Degli ebrei non ci si dimentica mai

La notizia è che un folto gruppo di accademici italiani lavora a un appello che invita la comunità scientifica al boicottaggio culturale di Israele, o quantomeno delle sue istituzioni ufficiali; una iniziativa sulla falsariga di quanto già accaduto in Gran Bretagna: «Non accetteremo inviti dalle istituzioni accademiche israeliane, non saremo referenti in alcuno dei loro eventi, non parteciperemo a conferenze da loro finanziate, organizzate o sponsorizzate, né coopereremo con loro», hanno scritto, nell’ottobre scorso, sul “Guardian”, trecento docenti e ricercatori britannici. Reazione a quelle che hanno definito «violazioni intollerabili dei diritti umani inflitte a tutto il popolo palestinese». Si poteva non imitare l’iniziativa d’oltre Manica? Certo che no.

Sembra siano 150 gli accademici che hanno aderito a un testo ancora in fase di definizione; si vogliono evitare, si fa sapere, toni troppo duri. Non tanto per convinzione, piuttosto per coinvolgere la massima platea possibile. La sostanza, per quanto la si voglia indorare, è comunque un "No" alle istituzioni ufficiali di Israele; bontà dei promotori il no non si chiede sia applicato a singoli intellettuali e docenti israeliani, purché invitati (o invitanti) a titolo personale.

A Londra nelle settimane scorse è diffuso una sorta di contro-appello, promosso tra gli altri da J. K. Rowling, l’autrice di Harry Potter, dallo storico scozzese Niall Ferguson, e da Simon Schama, docente alla Columbia University: «Stiamo cercando di informare e incoraggiare il dialogo fra Israele e i palestinesi in una comunità culturale e creativa più ampia. I boicottaggi culturali che vogliono isolare Israele sono divisivi e discriminatori, e non favoriscono la pace».

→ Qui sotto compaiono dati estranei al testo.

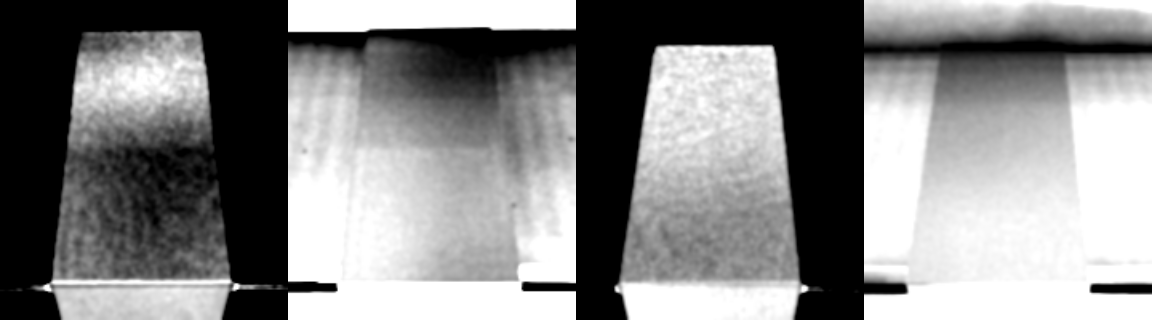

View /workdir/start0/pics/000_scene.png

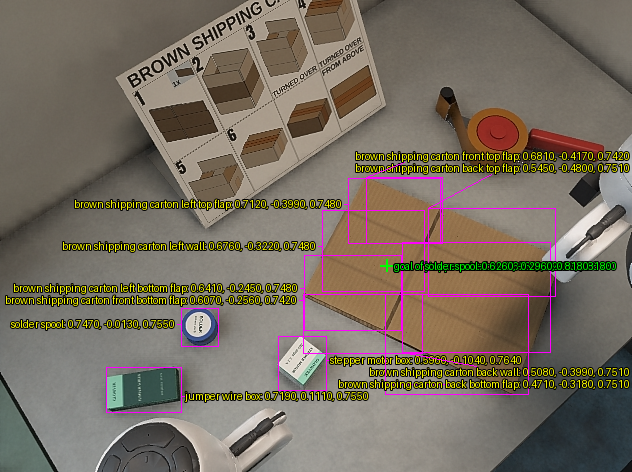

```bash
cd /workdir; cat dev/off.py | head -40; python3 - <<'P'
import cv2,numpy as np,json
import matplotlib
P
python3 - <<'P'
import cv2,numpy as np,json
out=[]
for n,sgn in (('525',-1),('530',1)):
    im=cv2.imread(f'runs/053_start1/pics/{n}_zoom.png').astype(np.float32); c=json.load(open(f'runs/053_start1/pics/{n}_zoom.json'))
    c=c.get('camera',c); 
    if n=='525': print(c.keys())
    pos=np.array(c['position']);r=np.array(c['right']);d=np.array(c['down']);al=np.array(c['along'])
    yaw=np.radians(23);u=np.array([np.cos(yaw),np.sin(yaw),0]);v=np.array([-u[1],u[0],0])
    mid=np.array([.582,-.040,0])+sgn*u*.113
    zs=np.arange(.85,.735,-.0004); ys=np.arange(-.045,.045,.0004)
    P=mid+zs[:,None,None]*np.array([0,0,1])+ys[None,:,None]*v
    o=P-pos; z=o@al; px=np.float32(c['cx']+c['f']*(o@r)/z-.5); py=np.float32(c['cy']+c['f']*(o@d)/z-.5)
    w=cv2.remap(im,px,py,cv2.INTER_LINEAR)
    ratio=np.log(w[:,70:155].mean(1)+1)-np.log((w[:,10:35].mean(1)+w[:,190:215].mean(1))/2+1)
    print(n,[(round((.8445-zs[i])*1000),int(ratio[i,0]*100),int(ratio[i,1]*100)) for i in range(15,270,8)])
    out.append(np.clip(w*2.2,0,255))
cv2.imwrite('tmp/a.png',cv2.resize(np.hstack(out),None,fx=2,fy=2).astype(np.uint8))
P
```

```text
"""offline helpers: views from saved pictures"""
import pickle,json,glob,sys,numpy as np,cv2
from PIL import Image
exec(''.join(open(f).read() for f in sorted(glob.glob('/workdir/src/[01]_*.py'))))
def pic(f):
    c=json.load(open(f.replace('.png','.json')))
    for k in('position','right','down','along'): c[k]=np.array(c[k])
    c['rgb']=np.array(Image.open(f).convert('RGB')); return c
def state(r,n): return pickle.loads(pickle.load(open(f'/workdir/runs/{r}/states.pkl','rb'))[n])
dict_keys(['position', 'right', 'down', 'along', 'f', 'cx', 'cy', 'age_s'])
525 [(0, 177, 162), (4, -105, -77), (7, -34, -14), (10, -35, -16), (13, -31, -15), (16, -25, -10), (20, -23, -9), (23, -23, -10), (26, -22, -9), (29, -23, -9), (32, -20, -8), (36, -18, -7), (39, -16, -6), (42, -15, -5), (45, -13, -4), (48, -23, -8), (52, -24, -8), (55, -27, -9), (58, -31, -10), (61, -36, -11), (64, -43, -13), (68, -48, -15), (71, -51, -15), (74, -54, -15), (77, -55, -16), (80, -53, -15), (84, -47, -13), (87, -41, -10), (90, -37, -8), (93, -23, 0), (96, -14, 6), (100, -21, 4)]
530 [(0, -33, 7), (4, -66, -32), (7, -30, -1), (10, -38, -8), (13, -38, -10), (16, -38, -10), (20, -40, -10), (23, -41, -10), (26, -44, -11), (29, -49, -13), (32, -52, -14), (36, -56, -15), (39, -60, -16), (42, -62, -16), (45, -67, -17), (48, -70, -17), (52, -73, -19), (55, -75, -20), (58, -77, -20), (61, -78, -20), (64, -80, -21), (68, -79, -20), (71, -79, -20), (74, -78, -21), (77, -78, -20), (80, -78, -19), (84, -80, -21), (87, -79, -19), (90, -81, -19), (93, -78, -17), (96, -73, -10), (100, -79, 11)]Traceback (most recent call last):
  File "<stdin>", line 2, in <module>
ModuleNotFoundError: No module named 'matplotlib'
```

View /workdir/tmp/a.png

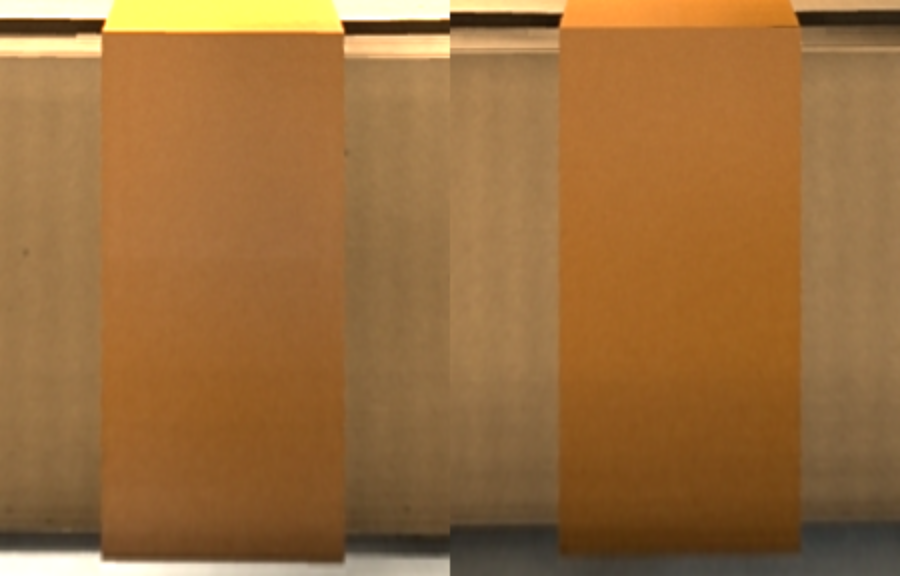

Non è la prima volta che accademici italiani sottoscrivono appelli e documenti per il boicottaggio di Israele. Circa cinquecento antropologi, per esempio, hanno denunciato “il potere, l’oppressione e la violenza strutturale” di Israele. Si badi: “strutturale”. Complimenti. L’appello chiede che “non si collabori a progetti o eventi ospitati o finanziati da istituzioni accademiche israeliane, non si insegni o si partecipi a conferenze di tali istituzioni, e non si pubblichi in riviste accademiche basate in Israele”. In trentacinque, docenti nelle maggiori università italiane si sono appellati al Commissario europeo della Ricerca, Máire Geoghegan-Quinn, perché escludano le istituzioni “complici delle violazioni israeliane del diritto internazionale” dai programmi di ricerca finanziati dall’Unione europea. Come nella migliore inquisizione. I fautori del boicottaggio culturale (lo hanno fatto Steven Levitsky, docente ad Harvard, e Glenn Weyl, dell’università di Chicago dalle colonne della “Washington Post”), spiegano che “amano Israele”; invocano il boicottarlo per salvare Israele da se stessa.

Vedremo se anche in Italia avremo delle Rowling, dei Ferguson e dei Schama, capaci di reagire all’inquietante (e limitiamoci all’inquietante) appello per il boicottaggio culturale di Israele. Per quel che mi riguarda, da oggi, metterò in tasca, come un talismano una stella gialla; da esibire all’occorrenza.